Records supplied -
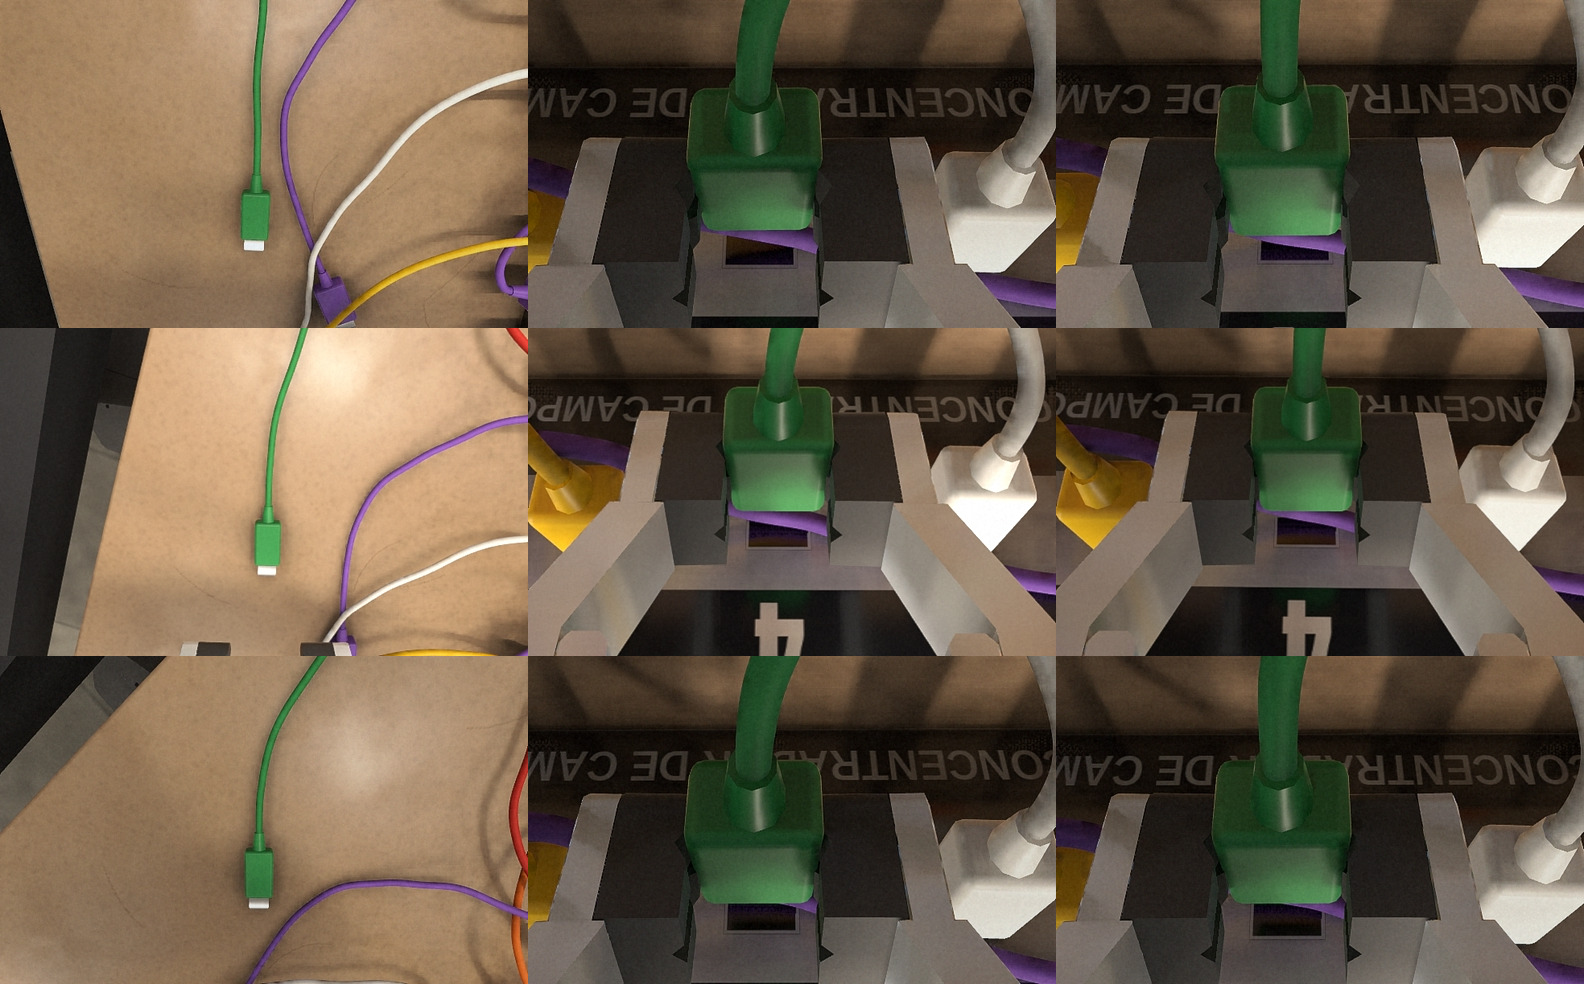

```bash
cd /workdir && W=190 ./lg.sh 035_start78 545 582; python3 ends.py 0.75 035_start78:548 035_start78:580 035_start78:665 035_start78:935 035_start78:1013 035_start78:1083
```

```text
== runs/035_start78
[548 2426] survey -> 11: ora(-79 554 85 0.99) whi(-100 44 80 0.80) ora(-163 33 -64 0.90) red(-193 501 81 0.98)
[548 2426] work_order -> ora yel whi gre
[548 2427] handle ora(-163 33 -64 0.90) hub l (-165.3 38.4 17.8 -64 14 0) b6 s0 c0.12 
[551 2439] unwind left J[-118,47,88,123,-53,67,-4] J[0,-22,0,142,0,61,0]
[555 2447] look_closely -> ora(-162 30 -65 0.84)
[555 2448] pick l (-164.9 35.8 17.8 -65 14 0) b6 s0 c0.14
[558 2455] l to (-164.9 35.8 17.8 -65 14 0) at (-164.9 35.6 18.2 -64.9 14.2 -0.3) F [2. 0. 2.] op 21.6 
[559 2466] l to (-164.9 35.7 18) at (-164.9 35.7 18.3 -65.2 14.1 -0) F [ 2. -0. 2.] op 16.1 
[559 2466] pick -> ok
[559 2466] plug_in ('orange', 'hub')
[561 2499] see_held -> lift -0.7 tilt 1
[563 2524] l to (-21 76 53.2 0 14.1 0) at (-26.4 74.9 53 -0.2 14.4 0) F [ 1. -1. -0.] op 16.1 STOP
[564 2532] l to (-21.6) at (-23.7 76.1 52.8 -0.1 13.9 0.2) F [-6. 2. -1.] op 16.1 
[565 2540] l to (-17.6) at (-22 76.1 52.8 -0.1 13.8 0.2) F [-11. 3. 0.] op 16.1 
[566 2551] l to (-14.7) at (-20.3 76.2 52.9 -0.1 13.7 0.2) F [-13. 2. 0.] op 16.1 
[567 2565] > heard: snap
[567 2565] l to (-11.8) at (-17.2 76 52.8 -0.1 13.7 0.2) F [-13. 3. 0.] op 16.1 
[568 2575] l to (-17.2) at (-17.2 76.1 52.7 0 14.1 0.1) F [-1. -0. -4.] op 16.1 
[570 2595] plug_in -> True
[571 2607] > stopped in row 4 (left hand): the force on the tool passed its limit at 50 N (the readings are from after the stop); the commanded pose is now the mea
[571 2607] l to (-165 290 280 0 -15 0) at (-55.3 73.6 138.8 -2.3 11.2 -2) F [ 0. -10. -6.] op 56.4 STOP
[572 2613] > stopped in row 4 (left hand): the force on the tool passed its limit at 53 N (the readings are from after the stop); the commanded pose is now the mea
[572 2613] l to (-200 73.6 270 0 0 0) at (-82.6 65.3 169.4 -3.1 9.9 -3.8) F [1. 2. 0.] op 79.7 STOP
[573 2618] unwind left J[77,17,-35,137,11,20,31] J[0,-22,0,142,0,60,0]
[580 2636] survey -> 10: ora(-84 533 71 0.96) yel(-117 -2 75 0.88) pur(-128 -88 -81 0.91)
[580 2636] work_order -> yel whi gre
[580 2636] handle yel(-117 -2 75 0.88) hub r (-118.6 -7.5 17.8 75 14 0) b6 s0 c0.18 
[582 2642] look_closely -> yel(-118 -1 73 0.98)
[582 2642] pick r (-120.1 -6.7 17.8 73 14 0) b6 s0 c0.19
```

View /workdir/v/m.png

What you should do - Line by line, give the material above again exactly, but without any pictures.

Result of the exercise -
```bash
cd /workdir && W=190 ./lg.sh 035_start78 545 582; python3 ends.py 0.75 035_start78:548 035_start78:580 035_start78:665 035_start78:935 035_start78:1013 035_start78:1083
```

```text
== runs/035_start78
[548 2426] survey -> 11: ora(-79 554 85 0.99) whi(-100 44 80 0.80) ora(-163 33 -64 0.90) red(-193 501 81 0.98)
[548 2426] work_order -> ora yel whi gre
[548 2427] handle ora(-163 33 -64 0.90) hub l (-165.3 38.4 17.8 -64 14 0) b6 s0 c0.12 
[551 2439] unwind left J[-118,47,88,123,-53,67,-4] J[0,-22,0,142,0,61,0]
[555 2447] look_closely -> ora(-162 30 -65 0.84)
[555 2448] pick l (-164.9 35.8 17.8 -65 14 0) b6 s0 c0.14
[558 2455] l to (-164.9 35.8 17.8 -65 14 0) at (-164.9 35.6 18.2 -64.9 14.2 -0.3) F [2. 0. 2.] op 21.6 
[559 2466] l to (-164.9 35.7 18) at (-164.9 35.7 18.3 -65.2 14.1 -0) F [ 2. -0. 2.] op 16.1 
[559 2466] pick -> ok
[559 2466] plug_in ('orange', 'hub')
[561 2499] see_held -> lift -0.7 tilt 1
[563 2524] l to (-21 76 53.2 0 14.1 0) at (-26.4 74.9 53 -0.2 14.4 0) F [ 1. -1. -0.] op 16.1 STOP
[564 2532] l to (-21.6) at (-23.7 76.1 52.8 -0.1 13.9 0.2) F [-6. 2. -1.] op 16.1 
[565 2540] l to (-17.6) at (-22 76.1 52.8 -0.1 13.8 0.2) F [-11. 3. 0.] op 16.1 
[566 2551] l to (-14.7) at (-20.3 76.2 52.9 -0.1 13.7 0.2) F [-13. 2. 0.] op 16.1 
[567 2565] > heard: snap
[567 2565] l to (-11.8) at (-17.2 76 52.8 -0.1 13.7 0.2) F [-13. 3. 0.] op 16.1 
[568 2575] l to (-17.2) at (-17.2 76.1 52.7 0 14.1 0.1) F [-1. -0. -4.] op 16.1 
[570 2595] plug_in -> True
[571 2607] > stopped in row 4 (left hand): the force on the tool passed its limit at 50 N (the readings are from after the stop); the commanded pose is now the mea
[571 2607] l to (-165 290 280 0 -15 0) at (-55.3 73.6 138.8 -2.3 11.2 -2) F [ 0. -10. -6.] op 56.4 STOP
[572 2613] > stopped in row 4 (left hand): the force on the tool passed its limit at 53 N (the readings are from after the stop); the commanded pose is now the mea
[572 2613] l to (-200 73.6 270 0 0 0) at (-82.6 65.3 169.4 -3.1 9.9 -3.8) F [1. 2. 0.] op 79.7 STOP
[573 2618] unwind left J[77,17,-35,137,11,20,31] J[0,-22,0,142,0,60,0]
[580 2636] survey -> 10: ora(-84 533 71 0.96) yel(-117 -2 75 0.88) pur(-128 -88 -81 0.91)
[580 2636] work_order -> yel whi gre
[580 2636] handle yel(-117 -2 75 0.88) hub r (-118.6 -7.5 17.8 75 14 0) b6 s0 c0.18 
[582 2642] look_closely -> yel(-118 -1 73 0.98)
[582 2642] pick r (-120.1 -6.7 17.8 73 14 0) b6 s0 c0.19
```

View /workdir/v/m.png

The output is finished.